Who are we?
1. What exactly is Sac Nicté?
Sac Nicte began as a dream weekend escape from my busy life in Mérida, Yucatán. The dream was to live in a mayan village, build houses in the traditional mayan style, have a windmill to pump well water and a swimming pool. To grow tropical fruit trees, and to have an oasis of peace and tranquility. Be careful what you wish for, it might come true! This dream come true gives you a unique opportunity to experience an independent stay in a private home, with no hotel staff or other guests to bother you, to live as though it is yours for a day or two.
2. What is the meaning of Sac Nicté?
Sac Nicte is mayan for white flower. Often sac nicté is represented by a white frangipani or flor de mayo. Princess Sac Nicté was the daughter of the King of Mayapan, and was promised in marriage to Prince Ulil of Uxmal. However, she was in love with Prince Black Serpent of Chichen-Itza. Just as she was about to become the wife of Prince Ulil, Prince Black Serpent snatched Princess Sac Nicté away. They escaped to Peten, and created another great city, and this is how the city of Chichen-Itza came to be abandoned.
What kind of support or services can I expect to receive during my stay?
1. Is there a resident caretaker?
The caretaker, Don Santiago, lives in the village, a few minutes walk from Sac Nicté. He works every morning on the terreno, with daily maintenance, watering the plants, etc. and is available round the clock to help or advise on any aspect of your stay.
2. What cleaning services are available?
The maid cleans the casitas every day.
3. What happens if there is some kind of emergency?
The caretaker, Don Santiago, is available 24/7, and can help with a medical emergency by taking you to the nearest medical centre in Acancéh. He is also very familiar with how to cope with eg. an inundation of ants, and knowledgeable about local animal, reptile and insect life.
What can we see and do in the surrounding area?
1. What can we see within walking distance of Sac Nicte?
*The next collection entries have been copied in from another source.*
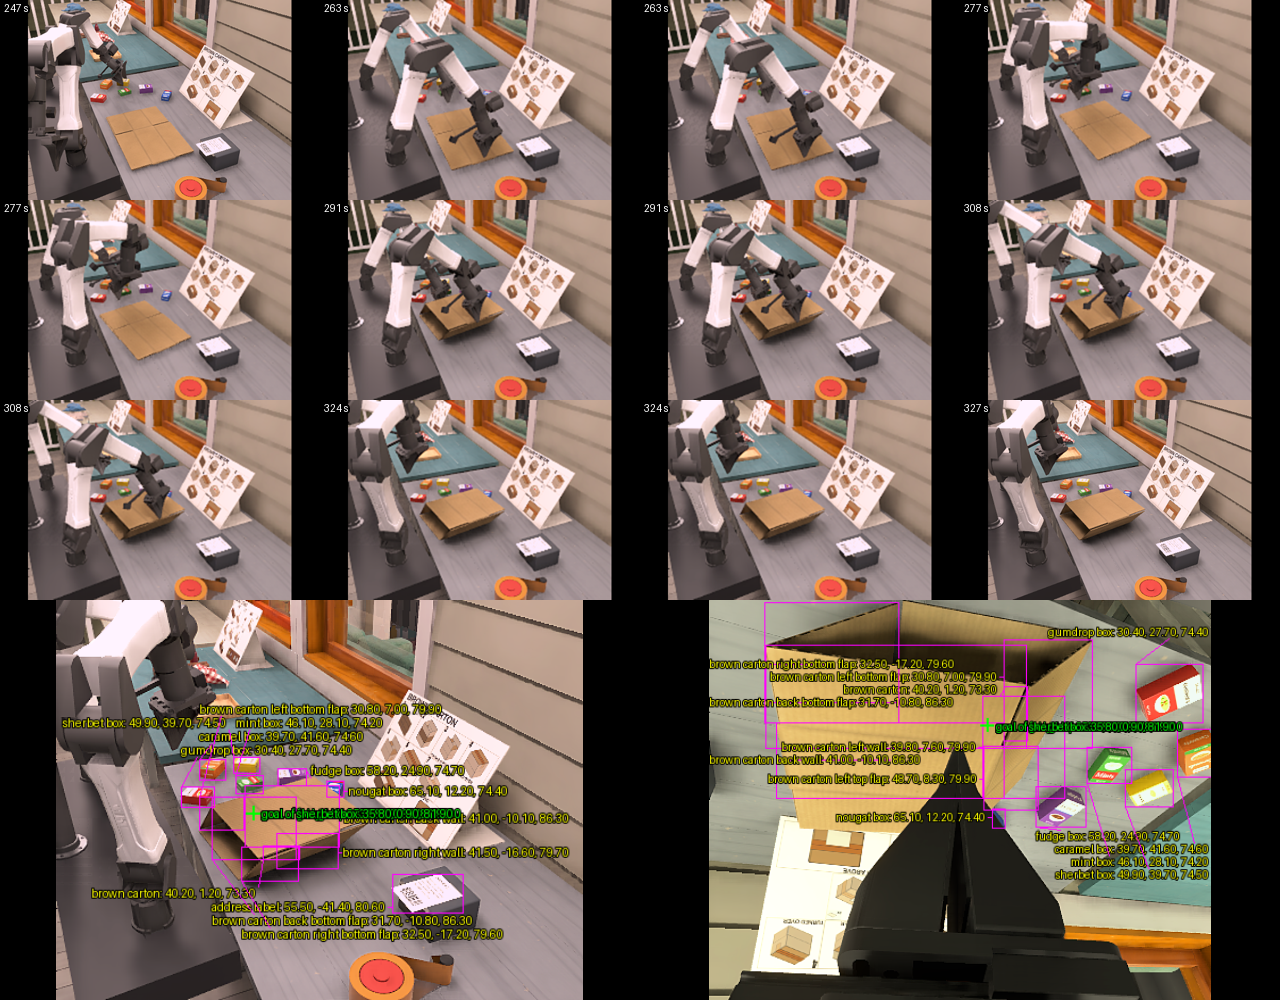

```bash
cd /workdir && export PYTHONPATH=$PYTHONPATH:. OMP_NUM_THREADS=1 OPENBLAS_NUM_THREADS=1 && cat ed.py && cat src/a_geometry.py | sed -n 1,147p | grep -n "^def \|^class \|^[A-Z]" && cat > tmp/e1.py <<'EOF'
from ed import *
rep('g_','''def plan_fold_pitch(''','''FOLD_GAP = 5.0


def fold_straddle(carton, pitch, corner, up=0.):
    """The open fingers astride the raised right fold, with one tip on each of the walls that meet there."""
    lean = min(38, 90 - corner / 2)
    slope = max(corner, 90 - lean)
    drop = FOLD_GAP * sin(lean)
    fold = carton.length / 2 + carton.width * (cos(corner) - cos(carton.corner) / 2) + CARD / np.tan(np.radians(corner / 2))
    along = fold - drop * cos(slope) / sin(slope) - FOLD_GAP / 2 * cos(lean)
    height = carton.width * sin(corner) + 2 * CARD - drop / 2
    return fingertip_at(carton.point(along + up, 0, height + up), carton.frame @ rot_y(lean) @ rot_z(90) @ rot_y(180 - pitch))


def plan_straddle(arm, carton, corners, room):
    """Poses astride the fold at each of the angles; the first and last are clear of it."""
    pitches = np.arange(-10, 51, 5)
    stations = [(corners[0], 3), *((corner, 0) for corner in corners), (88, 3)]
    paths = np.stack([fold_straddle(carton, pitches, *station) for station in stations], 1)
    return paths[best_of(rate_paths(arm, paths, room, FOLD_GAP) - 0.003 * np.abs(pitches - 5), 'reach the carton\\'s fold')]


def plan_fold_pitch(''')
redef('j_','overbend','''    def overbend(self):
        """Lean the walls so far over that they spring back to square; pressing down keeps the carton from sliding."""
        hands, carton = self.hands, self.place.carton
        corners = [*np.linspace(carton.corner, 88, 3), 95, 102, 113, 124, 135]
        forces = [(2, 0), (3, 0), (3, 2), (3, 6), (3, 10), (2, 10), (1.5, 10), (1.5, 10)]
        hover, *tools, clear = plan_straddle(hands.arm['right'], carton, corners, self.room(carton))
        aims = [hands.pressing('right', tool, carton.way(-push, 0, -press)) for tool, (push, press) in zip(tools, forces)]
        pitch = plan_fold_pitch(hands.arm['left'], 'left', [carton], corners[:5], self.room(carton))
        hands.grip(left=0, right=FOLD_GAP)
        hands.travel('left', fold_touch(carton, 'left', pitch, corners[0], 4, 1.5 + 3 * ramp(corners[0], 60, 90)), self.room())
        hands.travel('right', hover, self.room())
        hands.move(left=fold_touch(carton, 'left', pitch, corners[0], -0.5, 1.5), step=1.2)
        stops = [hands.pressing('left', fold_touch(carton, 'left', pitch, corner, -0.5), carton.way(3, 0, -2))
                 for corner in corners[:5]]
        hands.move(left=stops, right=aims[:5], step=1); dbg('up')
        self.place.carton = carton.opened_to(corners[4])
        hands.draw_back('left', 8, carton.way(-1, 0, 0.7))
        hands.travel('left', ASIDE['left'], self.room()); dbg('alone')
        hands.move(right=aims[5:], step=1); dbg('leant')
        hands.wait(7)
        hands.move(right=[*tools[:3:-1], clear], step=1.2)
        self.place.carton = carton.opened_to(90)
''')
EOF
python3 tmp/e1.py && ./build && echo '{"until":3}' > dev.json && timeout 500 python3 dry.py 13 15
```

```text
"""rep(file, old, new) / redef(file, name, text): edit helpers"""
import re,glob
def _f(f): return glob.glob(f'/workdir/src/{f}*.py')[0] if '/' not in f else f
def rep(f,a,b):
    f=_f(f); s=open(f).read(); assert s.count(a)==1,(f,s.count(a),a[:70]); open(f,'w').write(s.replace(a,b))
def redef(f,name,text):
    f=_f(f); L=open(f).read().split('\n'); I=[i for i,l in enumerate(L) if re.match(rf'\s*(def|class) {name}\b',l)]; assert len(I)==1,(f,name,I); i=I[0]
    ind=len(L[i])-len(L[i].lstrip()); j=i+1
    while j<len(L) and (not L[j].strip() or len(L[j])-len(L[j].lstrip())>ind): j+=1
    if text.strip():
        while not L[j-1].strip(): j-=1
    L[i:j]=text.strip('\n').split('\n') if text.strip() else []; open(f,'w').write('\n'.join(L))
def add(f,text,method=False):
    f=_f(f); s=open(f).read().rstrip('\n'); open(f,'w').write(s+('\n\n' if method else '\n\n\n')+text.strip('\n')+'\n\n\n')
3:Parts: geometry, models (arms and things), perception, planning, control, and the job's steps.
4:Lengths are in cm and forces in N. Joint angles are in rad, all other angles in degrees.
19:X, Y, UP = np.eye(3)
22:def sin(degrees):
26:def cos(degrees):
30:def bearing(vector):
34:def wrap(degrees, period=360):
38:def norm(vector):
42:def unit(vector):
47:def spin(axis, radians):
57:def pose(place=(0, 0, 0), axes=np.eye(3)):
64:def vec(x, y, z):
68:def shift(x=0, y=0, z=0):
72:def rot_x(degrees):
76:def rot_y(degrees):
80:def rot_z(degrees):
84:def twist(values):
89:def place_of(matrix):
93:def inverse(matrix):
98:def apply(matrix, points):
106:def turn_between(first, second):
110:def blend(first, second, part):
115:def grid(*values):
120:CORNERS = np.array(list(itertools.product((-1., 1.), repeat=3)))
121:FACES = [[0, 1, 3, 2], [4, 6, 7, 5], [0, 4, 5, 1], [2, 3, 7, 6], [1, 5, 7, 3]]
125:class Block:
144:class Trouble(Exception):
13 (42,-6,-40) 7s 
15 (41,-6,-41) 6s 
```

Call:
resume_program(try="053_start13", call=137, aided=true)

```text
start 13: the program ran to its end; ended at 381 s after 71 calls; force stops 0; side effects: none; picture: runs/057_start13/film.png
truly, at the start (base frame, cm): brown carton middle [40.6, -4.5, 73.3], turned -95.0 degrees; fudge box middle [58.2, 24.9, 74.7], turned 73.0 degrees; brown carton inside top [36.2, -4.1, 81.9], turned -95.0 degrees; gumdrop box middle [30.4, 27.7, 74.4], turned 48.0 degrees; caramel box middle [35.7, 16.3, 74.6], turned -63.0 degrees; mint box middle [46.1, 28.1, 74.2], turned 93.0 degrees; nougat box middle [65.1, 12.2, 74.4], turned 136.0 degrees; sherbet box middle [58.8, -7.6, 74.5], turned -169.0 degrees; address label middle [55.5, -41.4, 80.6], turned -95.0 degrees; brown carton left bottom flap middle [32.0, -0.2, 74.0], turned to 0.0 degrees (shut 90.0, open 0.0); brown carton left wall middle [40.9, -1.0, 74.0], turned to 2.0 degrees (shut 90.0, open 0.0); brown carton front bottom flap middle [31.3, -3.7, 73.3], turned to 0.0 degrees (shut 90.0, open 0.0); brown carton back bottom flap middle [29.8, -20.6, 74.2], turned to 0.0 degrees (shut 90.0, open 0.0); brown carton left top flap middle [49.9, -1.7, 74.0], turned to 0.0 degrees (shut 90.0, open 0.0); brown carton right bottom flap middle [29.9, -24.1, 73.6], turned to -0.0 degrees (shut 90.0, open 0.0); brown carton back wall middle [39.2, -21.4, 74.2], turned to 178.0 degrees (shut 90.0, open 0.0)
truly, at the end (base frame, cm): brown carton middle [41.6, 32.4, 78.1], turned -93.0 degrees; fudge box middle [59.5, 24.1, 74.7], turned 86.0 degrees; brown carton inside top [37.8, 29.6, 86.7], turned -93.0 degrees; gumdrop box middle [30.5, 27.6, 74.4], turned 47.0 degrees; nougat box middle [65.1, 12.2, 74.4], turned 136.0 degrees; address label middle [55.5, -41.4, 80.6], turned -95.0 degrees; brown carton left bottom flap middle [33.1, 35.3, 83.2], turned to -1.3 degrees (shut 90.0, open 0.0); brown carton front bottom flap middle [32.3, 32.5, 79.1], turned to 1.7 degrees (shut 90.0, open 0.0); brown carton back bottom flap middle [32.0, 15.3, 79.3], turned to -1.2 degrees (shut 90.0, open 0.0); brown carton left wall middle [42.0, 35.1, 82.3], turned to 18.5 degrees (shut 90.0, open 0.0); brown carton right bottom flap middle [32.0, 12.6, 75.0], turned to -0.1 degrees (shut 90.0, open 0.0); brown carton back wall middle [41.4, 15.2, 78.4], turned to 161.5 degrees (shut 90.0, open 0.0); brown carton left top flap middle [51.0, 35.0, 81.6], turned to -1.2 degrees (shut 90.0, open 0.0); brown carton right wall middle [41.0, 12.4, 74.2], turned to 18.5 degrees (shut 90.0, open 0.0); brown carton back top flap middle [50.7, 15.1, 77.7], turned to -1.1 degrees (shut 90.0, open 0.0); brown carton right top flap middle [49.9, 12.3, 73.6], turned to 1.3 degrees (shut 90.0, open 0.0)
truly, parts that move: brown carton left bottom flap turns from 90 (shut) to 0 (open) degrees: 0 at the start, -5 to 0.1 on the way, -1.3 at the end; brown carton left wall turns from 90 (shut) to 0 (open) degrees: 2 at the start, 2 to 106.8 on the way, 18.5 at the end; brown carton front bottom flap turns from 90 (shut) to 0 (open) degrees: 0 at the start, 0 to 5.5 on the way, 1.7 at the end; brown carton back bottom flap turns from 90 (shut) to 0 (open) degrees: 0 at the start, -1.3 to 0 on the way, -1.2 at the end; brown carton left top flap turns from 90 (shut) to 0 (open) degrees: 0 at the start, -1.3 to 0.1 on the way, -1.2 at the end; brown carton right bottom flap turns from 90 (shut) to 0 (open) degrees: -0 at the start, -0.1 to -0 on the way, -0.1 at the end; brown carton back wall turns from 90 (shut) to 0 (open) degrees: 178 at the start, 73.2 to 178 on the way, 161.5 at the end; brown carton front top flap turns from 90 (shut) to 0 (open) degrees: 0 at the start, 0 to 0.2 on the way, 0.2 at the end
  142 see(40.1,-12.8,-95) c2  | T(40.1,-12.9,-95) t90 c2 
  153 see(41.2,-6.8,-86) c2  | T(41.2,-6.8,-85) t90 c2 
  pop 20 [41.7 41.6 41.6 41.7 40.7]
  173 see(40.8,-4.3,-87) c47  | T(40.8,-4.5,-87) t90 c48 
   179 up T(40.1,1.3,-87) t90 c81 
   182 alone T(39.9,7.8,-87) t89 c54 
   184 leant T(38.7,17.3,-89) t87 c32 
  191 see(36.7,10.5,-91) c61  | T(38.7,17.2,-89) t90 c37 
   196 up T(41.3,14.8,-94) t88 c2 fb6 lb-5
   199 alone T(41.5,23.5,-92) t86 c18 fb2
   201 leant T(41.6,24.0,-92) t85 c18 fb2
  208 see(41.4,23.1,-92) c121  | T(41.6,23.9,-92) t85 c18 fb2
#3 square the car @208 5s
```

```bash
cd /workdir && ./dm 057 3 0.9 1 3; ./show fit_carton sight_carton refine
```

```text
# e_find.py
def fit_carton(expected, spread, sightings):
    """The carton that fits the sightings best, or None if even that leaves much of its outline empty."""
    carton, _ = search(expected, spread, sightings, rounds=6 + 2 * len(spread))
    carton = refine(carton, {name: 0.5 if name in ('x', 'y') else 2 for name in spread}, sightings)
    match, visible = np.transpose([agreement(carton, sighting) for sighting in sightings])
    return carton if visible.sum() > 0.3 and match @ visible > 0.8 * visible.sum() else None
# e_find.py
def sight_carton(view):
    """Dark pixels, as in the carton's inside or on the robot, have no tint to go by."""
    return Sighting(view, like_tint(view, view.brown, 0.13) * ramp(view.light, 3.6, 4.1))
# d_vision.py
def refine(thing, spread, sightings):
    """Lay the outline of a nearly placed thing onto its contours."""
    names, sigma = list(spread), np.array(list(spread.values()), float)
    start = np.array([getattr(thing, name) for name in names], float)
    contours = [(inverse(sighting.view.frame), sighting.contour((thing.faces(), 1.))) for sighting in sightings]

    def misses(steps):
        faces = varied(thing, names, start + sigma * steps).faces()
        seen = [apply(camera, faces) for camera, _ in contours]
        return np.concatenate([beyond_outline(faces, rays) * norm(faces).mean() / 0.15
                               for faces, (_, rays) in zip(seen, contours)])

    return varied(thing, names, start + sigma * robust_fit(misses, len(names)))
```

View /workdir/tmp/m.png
The attractive village of Chunkanán has many traditional mayan houses with palapa roofs, an unusual small of church facing the green park, and because of the cenote trip, there are always many horses to be seen, either small ponies which pull the truck, or larger horses which are ridden cowboy-style by local youths.
Sac Nicte is set on the edge of the mayan village of Chunkanán, and the trip to visit the famous three cenotes by horse-drawn truck begins in the centre of the village, only a few minutes walk from the house.
There is an excellent restaurant recently in the centre of the village, close to where the cenote journey begins. Its palapa roof soars towards the heavens, and they serve delicious yucatecan meals every day.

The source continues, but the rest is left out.